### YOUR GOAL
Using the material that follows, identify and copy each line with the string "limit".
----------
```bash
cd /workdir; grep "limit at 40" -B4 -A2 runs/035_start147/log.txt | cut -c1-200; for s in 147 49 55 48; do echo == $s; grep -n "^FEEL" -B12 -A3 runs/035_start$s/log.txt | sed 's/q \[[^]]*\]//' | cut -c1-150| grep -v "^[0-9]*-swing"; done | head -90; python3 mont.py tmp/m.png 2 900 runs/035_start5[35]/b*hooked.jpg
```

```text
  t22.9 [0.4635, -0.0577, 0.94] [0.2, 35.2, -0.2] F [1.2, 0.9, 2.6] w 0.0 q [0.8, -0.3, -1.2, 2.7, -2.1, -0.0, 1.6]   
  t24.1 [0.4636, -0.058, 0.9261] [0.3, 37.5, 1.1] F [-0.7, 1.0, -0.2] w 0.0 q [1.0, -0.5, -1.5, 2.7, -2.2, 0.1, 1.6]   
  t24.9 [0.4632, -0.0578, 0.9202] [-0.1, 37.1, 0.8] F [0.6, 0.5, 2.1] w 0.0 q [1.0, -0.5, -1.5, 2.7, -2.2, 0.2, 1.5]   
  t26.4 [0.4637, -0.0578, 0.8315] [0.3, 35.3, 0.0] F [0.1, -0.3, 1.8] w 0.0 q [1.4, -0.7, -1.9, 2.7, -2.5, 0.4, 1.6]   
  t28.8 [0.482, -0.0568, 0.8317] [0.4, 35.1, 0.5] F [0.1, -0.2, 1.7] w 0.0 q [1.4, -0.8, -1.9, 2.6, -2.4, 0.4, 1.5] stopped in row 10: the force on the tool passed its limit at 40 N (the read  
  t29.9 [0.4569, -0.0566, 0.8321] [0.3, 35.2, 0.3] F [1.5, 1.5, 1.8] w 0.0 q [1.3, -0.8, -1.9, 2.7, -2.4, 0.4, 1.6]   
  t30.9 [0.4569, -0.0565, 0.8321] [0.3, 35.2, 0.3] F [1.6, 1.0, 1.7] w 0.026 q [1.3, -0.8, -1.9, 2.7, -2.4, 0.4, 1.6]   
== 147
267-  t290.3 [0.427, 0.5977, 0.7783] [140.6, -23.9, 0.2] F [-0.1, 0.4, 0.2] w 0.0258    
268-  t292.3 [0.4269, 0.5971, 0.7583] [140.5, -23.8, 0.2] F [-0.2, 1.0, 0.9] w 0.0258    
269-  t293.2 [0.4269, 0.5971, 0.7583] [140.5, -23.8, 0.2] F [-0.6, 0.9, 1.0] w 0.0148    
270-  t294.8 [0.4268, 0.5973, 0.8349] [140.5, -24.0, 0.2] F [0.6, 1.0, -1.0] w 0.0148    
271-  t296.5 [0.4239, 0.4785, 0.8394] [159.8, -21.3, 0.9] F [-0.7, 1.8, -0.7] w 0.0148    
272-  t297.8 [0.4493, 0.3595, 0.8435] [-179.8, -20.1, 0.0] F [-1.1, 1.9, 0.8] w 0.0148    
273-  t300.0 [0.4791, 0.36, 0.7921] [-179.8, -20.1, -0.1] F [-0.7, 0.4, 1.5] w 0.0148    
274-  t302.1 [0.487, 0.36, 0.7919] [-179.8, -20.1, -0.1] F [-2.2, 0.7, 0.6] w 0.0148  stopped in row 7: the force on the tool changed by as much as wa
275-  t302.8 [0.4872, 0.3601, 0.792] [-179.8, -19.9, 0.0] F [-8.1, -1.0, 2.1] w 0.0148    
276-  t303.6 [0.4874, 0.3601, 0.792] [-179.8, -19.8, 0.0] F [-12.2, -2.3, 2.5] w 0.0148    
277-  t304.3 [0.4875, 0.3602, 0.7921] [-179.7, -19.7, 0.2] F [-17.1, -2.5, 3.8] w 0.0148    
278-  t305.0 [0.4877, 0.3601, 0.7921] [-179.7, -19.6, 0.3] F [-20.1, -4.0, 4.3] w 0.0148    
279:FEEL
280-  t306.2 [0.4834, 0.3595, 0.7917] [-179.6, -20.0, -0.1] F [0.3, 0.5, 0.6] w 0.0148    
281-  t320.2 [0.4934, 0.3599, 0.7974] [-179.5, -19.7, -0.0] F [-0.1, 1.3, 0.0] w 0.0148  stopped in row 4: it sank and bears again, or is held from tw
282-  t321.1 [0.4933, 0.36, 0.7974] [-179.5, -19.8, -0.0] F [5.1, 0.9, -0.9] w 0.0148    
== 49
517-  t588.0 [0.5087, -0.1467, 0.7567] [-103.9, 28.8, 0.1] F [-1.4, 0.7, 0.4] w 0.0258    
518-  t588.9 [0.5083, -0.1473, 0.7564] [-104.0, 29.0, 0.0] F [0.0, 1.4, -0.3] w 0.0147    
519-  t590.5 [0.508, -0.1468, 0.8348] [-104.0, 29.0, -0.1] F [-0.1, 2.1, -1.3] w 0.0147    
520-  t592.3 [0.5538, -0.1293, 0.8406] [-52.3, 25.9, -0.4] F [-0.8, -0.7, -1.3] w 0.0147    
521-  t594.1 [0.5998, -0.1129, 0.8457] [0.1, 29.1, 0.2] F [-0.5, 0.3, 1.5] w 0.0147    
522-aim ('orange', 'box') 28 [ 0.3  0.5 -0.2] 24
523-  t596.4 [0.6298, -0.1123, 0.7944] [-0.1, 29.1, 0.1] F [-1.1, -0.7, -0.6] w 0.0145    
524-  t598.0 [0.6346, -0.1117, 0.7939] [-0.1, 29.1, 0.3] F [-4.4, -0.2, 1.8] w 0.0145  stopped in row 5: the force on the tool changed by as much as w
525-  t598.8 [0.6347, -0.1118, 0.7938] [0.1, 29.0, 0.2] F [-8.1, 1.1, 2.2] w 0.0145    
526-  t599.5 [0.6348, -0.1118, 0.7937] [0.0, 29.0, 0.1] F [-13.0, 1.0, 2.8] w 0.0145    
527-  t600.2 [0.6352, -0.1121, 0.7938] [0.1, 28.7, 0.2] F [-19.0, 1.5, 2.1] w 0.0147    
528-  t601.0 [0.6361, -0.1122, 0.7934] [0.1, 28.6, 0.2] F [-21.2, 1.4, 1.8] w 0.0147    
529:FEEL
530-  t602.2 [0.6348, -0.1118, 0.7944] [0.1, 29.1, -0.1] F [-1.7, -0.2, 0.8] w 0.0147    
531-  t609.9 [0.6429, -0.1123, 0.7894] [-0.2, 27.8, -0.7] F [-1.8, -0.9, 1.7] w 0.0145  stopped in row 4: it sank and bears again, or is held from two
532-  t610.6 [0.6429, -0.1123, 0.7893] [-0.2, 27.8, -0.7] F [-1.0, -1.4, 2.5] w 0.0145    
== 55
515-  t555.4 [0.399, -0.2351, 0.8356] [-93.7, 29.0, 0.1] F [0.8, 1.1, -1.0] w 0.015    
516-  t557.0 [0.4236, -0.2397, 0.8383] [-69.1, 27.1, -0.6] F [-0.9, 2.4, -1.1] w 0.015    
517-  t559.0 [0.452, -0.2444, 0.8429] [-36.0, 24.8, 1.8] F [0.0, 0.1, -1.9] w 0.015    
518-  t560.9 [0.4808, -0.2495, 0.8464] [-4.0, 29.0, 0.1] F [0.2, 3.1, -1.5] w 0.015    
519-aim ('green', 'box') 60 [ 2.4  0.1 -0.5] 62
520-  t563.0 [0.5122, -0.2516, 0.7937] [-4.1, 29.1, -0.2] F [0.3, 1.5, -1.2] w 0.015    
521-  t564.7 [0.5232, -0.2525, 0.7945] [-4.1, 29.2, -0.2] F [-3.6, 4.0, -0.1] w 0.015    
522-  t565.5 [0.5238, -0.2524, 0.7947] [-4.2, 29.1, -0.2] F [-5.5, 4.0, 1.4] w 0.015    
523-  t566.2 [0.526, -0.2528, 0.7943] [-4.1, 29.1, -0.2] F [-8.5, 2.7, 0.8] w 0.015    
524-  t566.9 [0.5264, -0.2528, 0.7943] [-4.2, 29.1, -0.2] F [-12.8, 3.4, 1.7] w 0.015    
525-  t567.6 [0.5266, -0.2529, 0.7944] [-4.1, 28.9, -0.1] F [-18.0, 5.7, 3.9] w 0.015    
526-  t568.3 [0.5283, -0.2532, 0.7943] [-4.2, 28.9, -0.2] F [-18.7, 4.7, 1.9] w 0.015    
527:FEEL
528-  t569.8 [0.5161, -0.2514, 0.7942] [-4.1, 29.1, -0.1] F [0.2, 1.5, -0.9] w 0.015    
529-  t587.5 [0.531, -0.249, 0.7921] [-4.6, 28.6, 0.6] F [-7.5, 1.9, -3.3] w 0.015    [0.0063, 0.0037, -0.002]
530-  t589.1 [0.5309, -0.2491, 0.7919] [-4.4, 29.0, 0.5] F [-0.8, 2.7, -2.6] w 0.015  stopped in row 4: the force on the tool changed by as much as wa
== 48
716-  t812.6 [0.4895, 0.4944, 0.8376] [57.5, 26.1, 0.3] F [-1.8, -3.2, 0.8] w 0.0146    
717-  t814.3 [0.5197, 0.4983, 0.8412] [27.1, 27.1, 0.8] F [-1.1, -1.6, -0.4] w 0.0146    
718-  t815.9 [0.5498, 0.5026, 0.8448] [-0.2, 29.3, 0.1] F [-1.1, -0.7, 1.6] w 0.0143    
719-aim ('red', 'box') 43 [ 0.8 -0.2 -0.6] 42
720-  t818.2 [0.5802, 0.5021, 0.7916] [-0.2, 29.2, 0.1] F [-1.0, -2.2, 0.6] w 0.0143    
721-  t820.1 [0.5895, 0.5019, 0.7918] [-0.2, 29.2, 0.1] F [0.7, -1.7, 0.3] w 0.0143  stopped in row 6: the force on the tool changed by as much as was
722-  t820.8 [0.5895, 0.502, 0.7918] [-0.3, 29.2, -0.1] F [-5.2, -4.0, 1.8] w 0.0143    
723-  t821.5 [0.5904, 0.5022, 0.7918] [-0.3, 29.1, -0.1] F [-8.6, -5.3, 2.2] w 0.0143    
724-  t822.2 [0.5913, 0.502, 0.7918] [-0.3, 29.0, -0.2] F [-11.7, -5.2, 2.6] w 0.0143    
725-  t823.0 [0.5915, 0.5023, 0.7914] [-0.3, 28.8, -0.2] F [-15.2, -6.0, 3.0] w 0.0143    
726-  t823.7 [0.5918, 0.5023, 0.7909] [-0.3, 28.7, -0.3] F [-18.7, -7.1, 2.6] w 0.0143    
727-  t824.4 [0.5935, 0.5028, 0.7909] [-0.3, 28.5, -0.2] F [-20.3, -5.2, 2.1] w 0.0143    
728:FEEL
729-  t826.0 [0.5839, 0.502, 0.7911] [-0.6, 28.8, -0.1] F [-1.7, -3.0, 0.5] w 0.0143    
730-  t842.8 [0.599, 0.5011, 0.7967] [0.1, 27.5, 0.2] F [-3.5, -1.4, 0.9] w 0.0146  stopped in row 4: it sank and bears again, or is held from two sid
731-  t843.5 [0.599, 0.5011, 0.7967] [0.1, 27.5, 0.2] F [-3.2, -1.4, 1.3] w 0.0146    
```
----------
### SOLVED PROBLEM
cd /workdir; grep "limit at 40" -B4 -A2 runs/035_start147/log.txt | cut -c1-200; for s in 147 49 55 48; do echo == $s; grep -n "^FEEL" -B12 -A3 runs/035_start$s/log.txt | sed 's/q \[[^]]*\]//' | cut -c1-150| grep -v "^[0-9]*-swing"; done | head -90; python3 mont.py tmp/m.png 2 900 runs/035_start5[35]/b*hooked.jpg
  t28.8 [0.482, -0.0568, 0.8317] [0.4, 35.1, 0.5] F [0.1, -0.2, 1.7] w 0.0 q [1.4, -0.8, -1.9, 2.6, -2.4, 0.4, 1.5] stopped in row 10: the force on the tool passed its limit at 40 N (the read  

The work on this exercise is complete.